Qui est Sainte Faustine

SAINTE SOEUR MARIE FAUSTINE KOWALSKA 

(1905-1938) 

Connue aujourd’hui dans le monde entier comme l’apôtre de la Miséricorde Divine, Soeur M. Faustine Kowalska est comptée par les théologiens parmi les plus grands mystiques de l’Église. Par son intermédiaire, le Seigneur Jésus transmet au monde entier Son grand message de la Miséricorde Divine et montre un modèle de perfection chrétienne fondée sur la confiance en Dieu et sur une attitude miséricordieuse envers le prochain. Soeur Faustine est née dans le village de Glogowiec (Pologne) (actuellement canton de Leczyca), le 25 août 1905, troisième des dix enfants d’une famille de paysans pauvres et pieux. 

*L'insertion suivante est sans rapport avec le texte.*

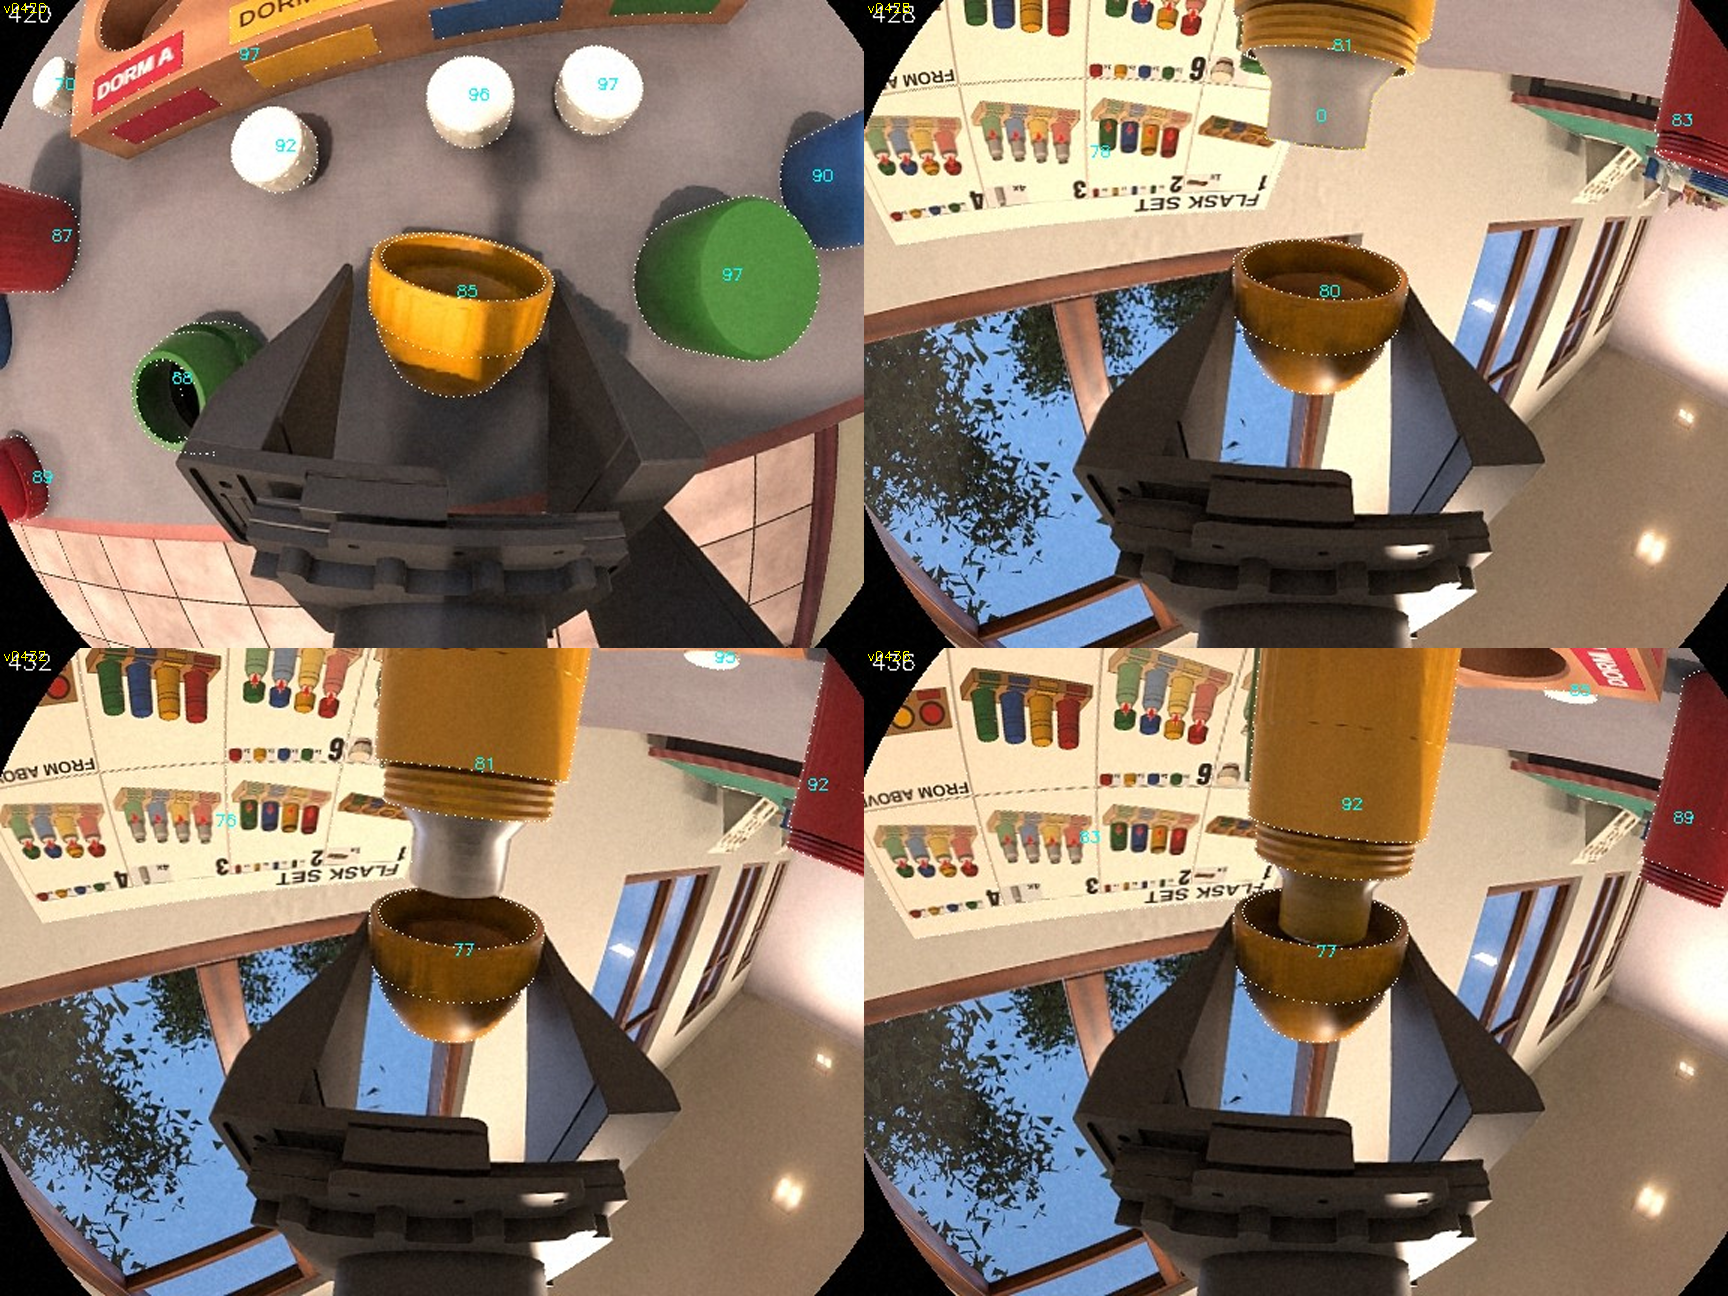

Elle reçut lors de son baptême, dans l’église paroissiale de Swinice Warckie, le prénom d’Hélène. Dès l’enfance elle se fit remarquer par sa piété, son goût pour la prière, son ardeur au travail 
et son obéissance, ainsi que par une grande sensibilité face aux misères humaines. Elle quitta la maison familiale à seize ans et partit comme servante à Aleksandrów, puis à Lodz (Pologne), afin d’assurer sa propre subistance et d’aider ses parents. Elle avait ressenti dans son âme un appel à la vocation depuis l’enfance, mais ses parents ne consentaient pas à ce qu’elle entrât au couvent. Aussi, Hélène s’efforçait d’étouffer en elle l’appel de Dieu.

  Sainte Faustine entourée de sa famille (1935)

Mais, l’appel du Seigneur fut le plus fort et elle frappa à la porte de nombreuses communautés,  on ne l’accueillait nulle part.

Le 1er août 1925, elle franchit le seuil de la clôture du couvent de la Congrégation des Soeurs
de Notre-Dame de la Miséricorde, rue Zytnia à Varsovie. Elle avoua dans son Petit Journal:

« Il me semblait que j’étais entrée au paradis. Seule jaillissait de mon coeur une prière d’action de grâce » (PJ 17).

Elle reçut dans cette Congrégation le nom de Soeur Marie Faustine. Elle effectua son noviciat
à Cracovie et y prononça ses premiers voeux – en présence de l’évêque, Mgr St. Rospond – puis, cinq ans plus tard, ses voeux perpétuels: de chasteté, de pauvreté et d’obéissance. Elle travailla dans plusieurs maisons de la Congrégation, surtout à Cracovie, à Plock à Vilnius, en tant  que cuisinière, jardinière et portière. Extérieurement rien ne trahissait l’extrême richesse de sa vie mystique. Elle accomplissait ses tâches avec zèle, observait fidèlement toutes les règles de son ordre, était recueillie et silencieuse, mais en même temps naturelle, sereine, pleine d’un amour bienveillant et désintéressé pour les autres.

Sœur Faustine a vécu intensément le mystère de la Miséricorde de Dieu et en est devenue la messagère. Le Seigneur lui a confié une mission : Faire connaître à tous son Amour Miséricordieux, Le prier  pour les pêcheurs grâce , par exemple, à la diffusion de l’image du Christ «  Jésus, j’ai confiance en Vous » ou le chapelet de la Miséricorde Divine, et  initier le mouvement de la Miséricorde Divine fondé sur la confiance en Dieu et sa Miséricorde.

Soeur Faustine mourut en odeur de sainteté le 5 octobre 1938, ayant à peine 33 ans, dont 13 ans de vie religieuse. Son corps fut déposé dans une tombe du cimetière du couvent, à Cracovie-Lagiewniki, puis au moment du procès informatif en vue de la béatification en 1966, il fut transféré dans la  chapelle.  

 

ROME, place Saint Pierre. 30 avril 2000
Le Pape Jean Paul II a canonisé soeur Faustine Kowalska.